«La pièce qui tourne mal»: un désastre théâtral maîtrisé


Frédérique De Simone
La pièce qui tourne mal – oui, elle tourne vraiment mal – rassemble sur scène tous les éléments pour plaire au public.
Construite comme une poupée russe qui s’ouvre chaque fois sur un peu plus de chaos et de comédie burlesque, la pièce met en scène les comédiens maladroits et pas tout à fait justes de la Cornley Drama Society, qui a, disons-le, plutôt l’habitude de présenter des flops.
Cette fois, le producteur de la troupe, incarné par Fabien Cloutier, a l’intention de sauver les meubles avec sa nouvelle production, une sorte de meurtre et mystère à l’anglaise: Meurtre au manoir Haversham.

Comme le nom l’indique, la pièce – dans la pièce – débute avec la mort du richissime Jonathan Haversham (Pierre-François Legendre).
Tout le monde de son entourage est louche et a au moins un motif pour s’en prendre à lui. Sa fiancée hystérique Sandra (Julie Ringuette) a une liaison avec son frère, Max (LeLouis Courchesne). Son beau-frère et ami, Robert (Rémi-Pierre Paquin), qui connaît bien l’état de ses finances, n’est pas mieux.

Puis entre en scène l’inspecteur (Fabien Cloutier), chargé de l’enquête et de démêler les nœuds.
Tout tourne mal. Des comédiens trébuchent, se trompent de répliques, manquent leurs signaux d’entrée, tandis que les décors – qui sont presque des personnages à eux seuls tant ils sont centraux dans cette satire – tombent en ruines sous nos yeux.
Mais comme les comédiens de la troupe sont des professionnels, ils savent faire comme si de rien n’était... ou presque.

Leur acharnement à continuer cette pièce est admirable, et le crescendo qu’ils bâtissent en faisant fi du désastre est délectable à regarder et complètement comique. Il faut dire aussi que cette comédie a tout pour plaire à un large public, réservant même quelques effets de pyrotechnie.
Bien que certains procédés humoristiques soient prévisibles ou eussent pu être raccourcis, l’effet de surprise est tout de même présent tout au long de la pièce. Cette dernière est d’ailleurs très physique et bien vivante.
Il est donc très difficile pour le spectateur de rester de glace en assistant à cette pièce qui tourne au désastre.

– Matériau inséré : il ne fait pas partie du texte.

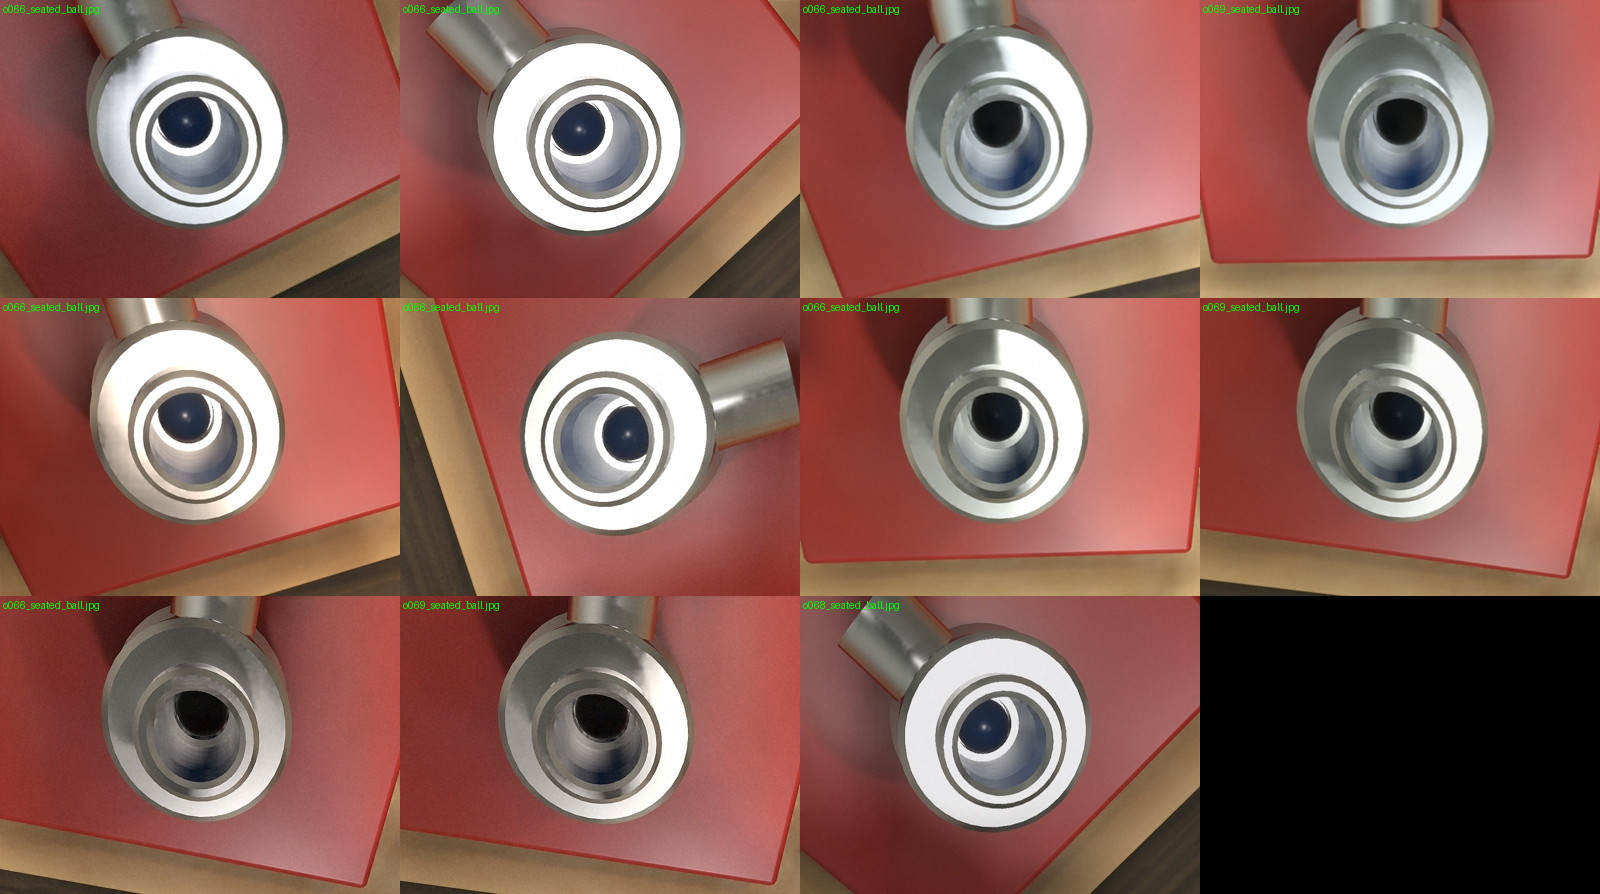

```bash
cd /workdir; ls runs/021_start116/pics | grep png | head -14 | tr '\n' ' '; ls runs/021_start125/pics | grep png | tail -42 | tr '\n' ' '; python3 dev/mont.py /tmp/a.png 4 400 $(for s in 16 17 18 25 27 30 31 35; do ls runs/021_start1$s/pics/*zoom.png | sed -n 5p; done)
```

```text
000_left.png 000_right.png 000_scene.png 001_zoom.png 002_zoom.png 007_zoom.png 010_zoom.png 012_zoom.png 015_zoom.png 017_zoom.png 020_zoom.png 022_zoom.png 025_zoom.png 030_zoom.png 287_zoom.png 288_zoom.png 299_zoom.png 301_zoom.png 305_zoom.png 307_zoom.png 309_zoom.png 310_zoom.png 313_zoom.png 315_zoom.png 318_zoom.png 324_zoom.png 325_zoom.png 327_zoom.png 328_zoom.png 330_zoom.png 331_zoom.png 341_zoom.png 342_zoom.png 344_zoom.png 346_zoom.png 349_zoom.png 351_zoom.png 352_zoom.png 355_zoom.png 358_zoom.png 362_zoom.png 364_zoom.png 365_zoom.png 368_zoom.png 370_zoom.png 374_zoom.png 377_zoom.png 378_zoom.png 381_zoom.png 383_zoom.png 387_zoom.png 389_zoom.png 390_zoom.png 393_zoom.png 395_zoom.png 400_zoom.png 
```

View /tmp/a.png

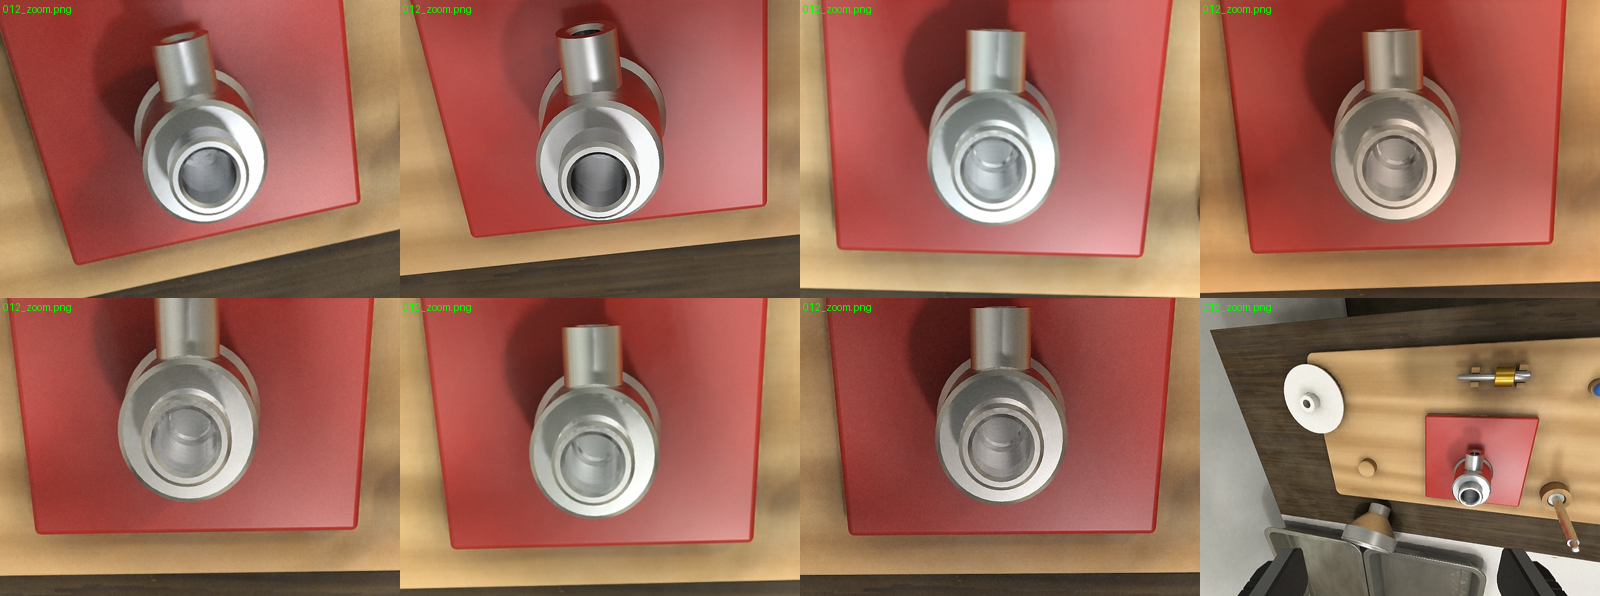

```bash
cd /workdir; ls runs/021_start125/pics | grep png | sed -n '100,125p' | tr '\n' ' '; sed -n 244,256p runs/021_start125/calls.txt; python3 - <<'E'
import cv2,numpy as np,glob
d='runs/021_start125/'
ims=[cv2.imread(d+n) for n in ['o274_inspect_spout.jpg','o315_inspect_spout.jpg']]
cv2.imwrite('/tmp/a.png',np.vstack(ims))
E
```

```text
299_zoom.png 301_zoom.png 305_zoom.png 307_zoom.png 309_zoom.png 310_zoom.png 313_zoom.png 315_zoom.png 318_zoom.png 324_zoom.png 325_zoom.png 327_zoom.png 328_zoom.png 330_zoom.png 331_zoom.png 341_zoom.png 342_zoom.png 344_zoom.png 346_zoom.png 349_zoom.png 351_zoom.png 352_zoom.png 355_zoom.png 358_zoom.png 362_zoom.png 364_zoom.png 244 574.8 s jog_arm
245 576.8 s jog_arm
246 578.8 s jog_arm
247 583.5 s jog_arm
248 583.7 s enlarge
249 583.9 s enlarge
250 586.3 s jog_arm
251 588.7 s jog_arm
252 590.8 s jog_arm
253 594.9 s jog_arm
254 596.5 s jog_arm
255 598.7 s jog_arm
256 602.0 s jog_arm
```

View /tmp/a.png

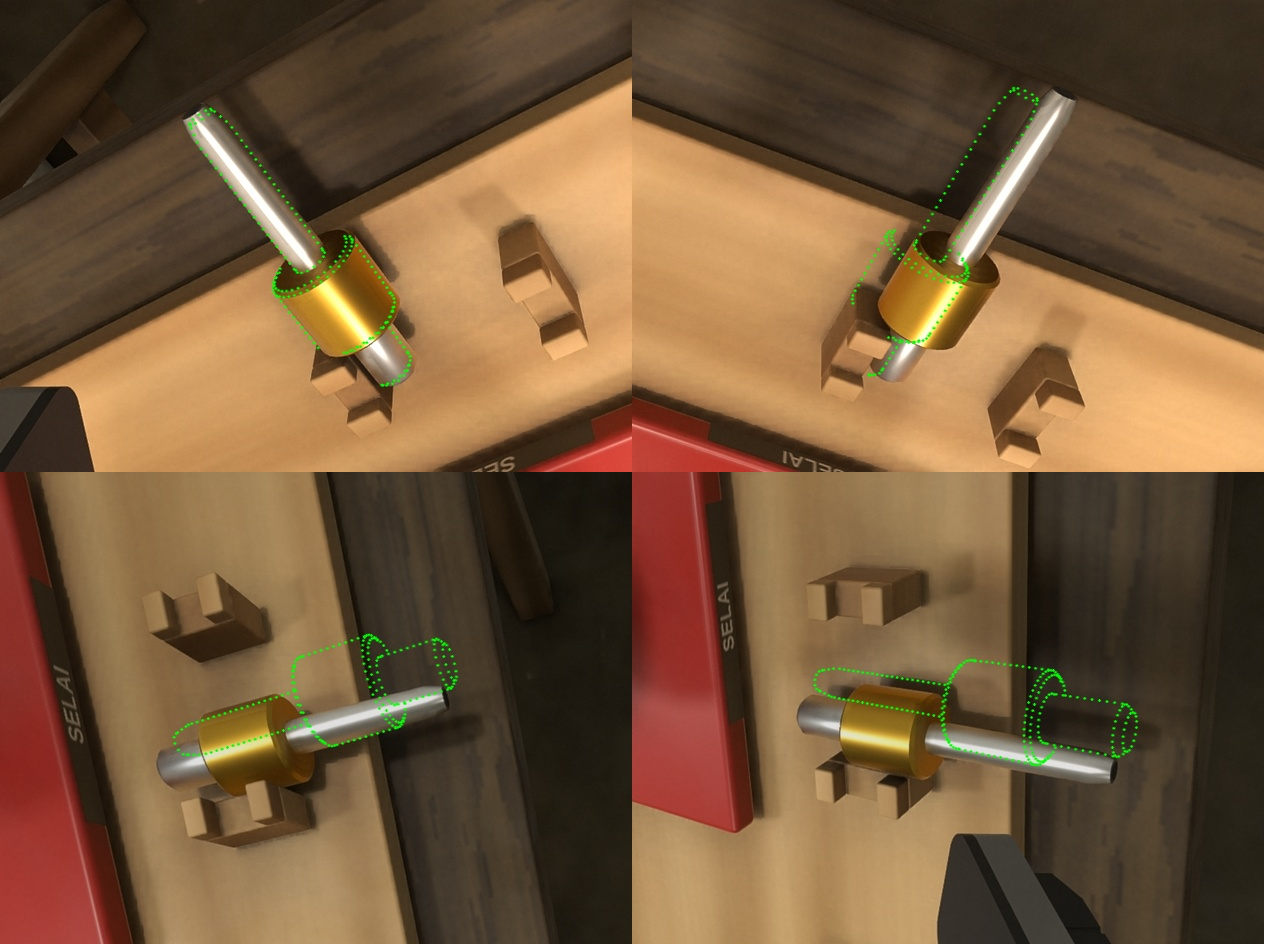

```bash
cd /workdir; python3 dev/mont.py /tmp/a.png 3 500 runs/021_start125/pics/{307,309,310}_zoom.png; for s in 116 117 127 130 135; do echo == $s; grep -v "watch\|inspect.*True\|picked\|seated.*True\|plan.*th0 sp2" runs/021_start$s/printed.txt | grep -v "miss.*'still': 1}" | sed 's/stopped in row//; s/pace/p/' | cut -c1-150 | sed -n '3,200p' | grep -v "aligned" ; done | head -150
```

Jonathan Roberge et Olivia Palacci jouent pour leur part les techniciens de scène et amuseurs de foule. Leurs interventions avec les gens de la salle avant le lever du rideau contribuent à installer d’emblée le ton absurde et participatif du spectacle.
Coup de chapeau à Stéphane Breton, qui a pris la relève de Guillaume Lambert dans le rôle du majordome après son accident en pleine représentation, le 11 juillet dernier. Il a dû tout apprendre – les textes et les déplacements – en seulement cinq jours.
Malgré le risque de blessures associé aux décors peu conventionnels et aux quelques cascades que les comédiens doivent réaliser pendant la pièce, les producteurs de Monarque Production n’avaient prévu aucune doublure.

Traduite par Normand Chouinard et dirigée par André Robitaille, La pièce qui tourne mal a été initialement produite dans le West End de Londres par Kenny Wax & Stage Presence.
Elle a depuis été adaptée et tournée dans plus d’une cinquantaine de pays, et est aujourd’hui considérée comme l’une des plus grandes exportations théâtrales britanniques. Les textes sont signés par Henry Lewis, Jonathan Sayer et Henry Shields.
La pièce qui tourne mal est présentée à la Maison des arts Desjardins de Drummondville jusqu’au 10 août.